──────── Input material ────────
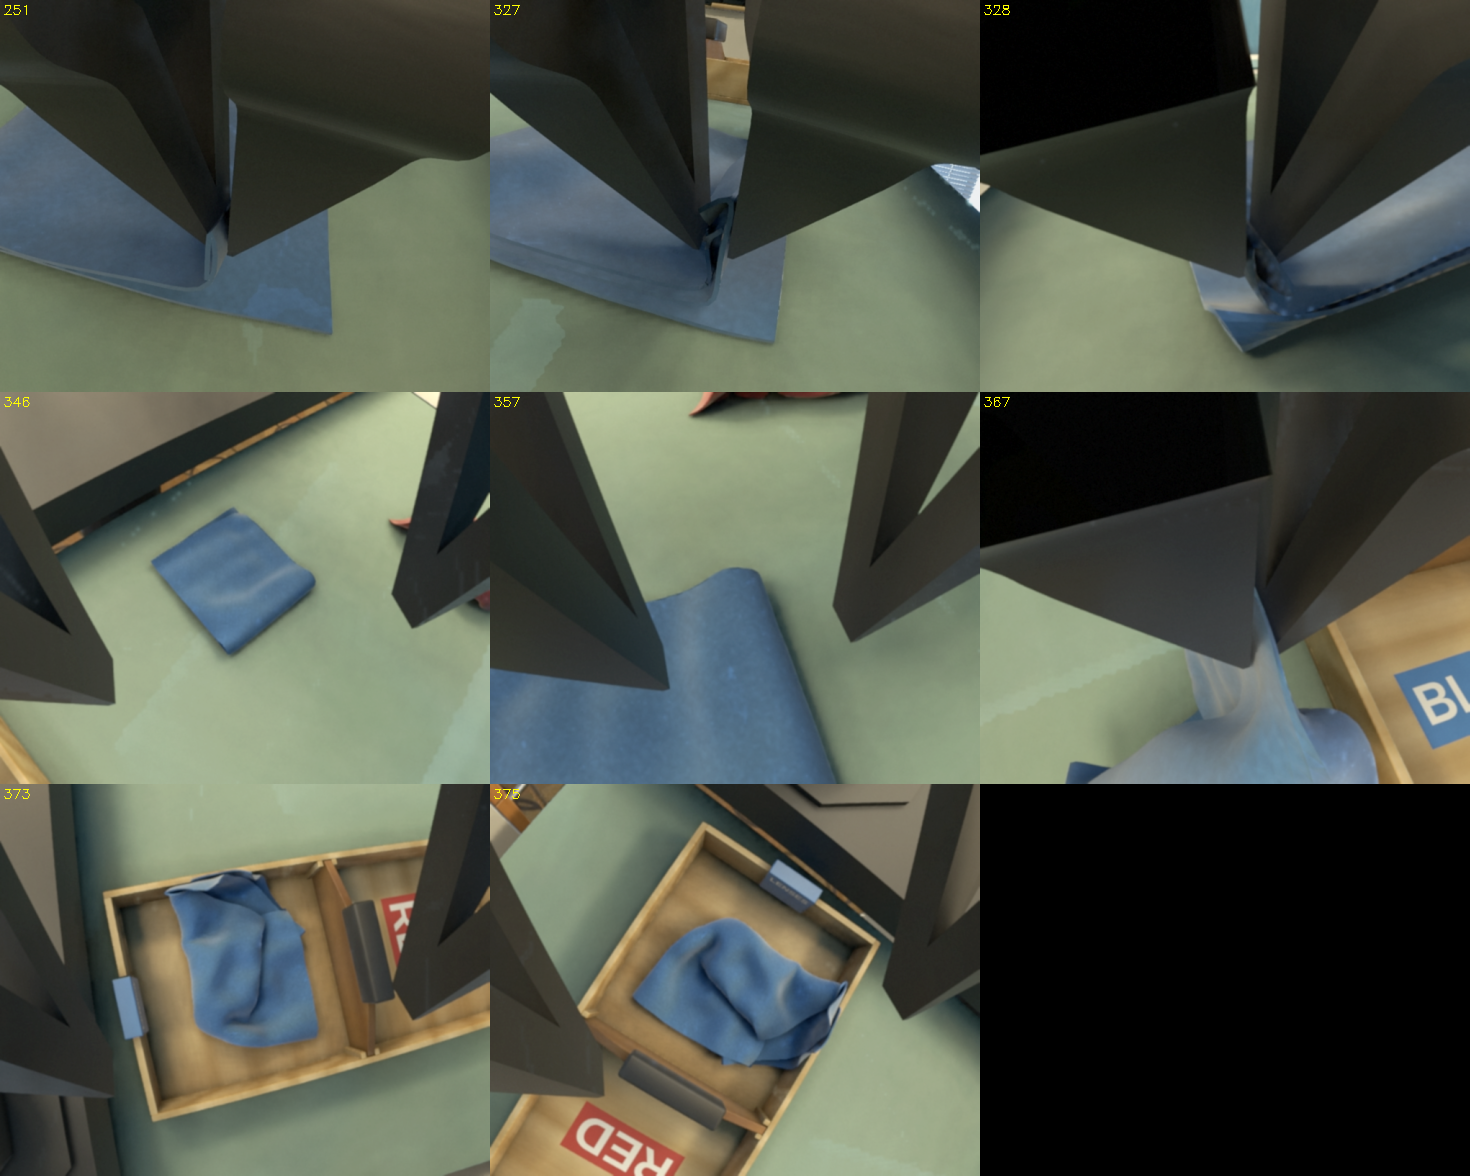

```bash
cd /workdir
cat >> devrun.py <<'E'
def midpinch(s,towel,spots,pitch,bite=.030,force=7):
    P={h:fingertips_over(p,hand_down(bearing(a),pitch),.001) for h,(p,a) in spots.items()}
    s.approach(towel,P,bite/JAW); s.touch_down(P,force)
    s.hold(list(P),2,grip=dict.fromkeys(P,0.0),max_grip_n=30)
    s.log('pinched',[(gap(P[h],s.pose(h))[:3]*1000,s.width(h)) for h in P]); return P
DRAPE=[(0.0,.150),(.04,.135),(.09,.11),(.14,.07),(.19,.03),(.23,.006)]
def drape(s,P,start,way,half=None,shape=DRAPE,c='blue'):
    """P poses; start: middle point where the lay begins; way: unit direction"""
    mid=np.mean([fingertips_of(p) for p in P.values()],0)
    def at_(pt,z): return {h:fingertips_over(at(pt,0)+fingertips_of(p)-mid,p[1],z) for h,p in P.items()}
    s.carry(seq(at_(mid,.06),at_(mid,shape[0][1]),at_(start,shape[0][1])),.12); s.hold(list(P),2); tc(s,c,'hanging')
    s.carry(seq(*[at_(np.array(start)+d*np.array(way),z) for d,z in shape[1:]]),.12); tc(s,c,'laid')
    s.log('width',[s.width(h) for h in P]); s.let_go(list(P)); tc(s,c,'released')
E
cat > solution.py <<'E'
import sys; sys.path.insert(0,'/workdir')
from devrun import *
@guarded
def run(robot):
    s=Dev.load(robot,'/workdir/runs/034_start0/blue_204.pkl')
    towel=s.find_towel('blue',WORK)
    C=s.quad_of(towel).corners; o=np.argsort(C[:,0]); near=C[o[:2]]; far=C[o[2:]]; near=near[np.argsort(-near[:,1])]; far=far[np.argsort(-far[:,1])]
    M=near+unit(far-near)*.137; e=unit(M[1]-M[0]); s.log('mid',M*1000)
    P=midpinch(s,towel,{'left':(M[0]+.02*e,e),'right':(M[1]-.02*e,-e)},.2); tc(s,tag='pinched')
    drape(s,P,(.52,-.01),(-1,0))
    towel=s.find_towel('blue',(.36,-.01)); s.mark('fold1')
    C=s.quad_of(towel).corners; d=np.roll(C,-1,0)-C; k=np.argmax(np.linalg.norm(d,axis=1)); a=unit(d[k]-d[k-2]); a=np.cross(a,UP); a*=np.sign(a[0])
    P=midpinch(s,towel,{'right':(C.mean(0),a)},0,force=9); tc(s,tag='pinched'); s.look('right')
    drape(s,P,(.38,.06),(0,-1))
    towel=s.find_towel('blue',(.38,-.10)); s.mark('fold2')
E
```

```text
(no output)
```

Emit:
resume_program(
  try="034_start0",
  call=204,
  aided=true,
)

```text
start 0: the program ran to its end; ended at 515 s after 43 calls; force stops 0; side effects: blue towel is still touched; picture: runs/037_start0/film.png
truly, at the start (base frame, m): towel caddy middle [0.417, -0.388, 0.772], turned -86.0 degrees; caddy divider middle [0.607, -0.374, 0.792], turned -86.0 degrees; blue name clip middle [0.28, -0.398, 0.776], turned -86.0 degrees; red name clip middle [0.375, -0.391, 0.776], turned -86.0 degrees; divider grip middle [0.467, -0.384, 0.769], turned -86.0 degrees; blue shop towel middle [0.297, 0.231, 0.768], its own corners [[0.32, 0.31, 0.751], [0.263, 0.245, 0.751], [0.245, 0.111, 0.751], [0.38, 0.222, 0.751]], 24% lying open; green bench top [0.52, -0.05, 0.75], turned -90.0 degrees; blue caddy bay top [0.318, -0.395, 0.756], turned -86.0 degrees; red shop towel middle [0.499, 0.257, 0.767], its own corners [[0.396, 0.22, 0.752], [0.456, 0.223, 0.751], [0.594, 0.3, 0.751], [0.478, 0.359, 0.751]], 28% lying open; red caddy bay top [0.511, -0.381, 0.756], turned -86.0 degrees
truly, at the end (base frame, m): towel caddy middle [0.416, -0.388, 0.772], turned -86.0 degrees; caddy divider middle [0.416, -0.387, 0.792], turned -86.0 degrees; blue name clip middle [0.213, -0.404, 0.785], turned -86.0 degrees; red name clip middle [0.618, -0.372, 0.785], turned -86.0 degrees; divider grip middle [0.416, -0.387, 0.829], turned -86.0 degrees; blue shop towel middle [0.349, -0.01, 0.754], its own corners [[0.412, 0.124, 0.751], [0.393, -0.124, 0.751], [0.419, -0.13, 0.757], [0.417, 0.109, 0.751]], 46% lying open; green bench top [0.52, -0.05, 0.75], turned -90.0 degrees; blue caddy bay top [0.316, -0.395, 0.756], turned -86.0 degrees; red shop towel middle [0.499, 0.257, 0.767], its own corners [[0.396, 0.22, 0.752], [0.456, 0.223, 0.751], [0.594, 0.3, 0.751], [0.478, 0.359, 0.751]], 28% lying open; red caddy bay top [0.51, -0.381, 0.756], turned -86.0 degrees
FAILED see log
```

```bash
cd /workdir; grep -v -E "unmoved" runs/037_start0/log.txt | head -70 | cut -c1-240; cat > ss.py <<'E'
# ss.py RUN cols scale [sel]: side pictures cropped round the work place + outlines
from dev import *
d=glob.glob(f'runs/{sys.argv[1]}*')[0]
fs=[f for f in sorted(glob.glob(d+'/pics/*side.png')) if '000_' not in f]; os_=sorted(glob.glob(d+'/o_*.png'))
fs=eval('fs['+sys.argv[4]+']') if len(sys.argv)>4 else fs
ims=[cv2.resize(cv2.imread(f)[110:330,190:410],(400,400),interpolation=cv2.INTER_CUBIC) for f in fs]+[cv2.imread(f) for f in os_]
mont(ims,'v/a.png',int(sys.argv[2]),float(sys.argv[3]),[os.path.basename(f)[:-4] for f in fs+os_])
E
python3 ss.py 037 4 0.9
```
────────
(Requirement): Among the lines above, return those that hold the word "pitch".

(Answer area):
def midpinch(s,towel,spots,pitch,bite=.030,force=7):
    P={h:fingertips_over(p,hand_down(bearing(a),pitch),.001) for h,(p,a) in spots.items()}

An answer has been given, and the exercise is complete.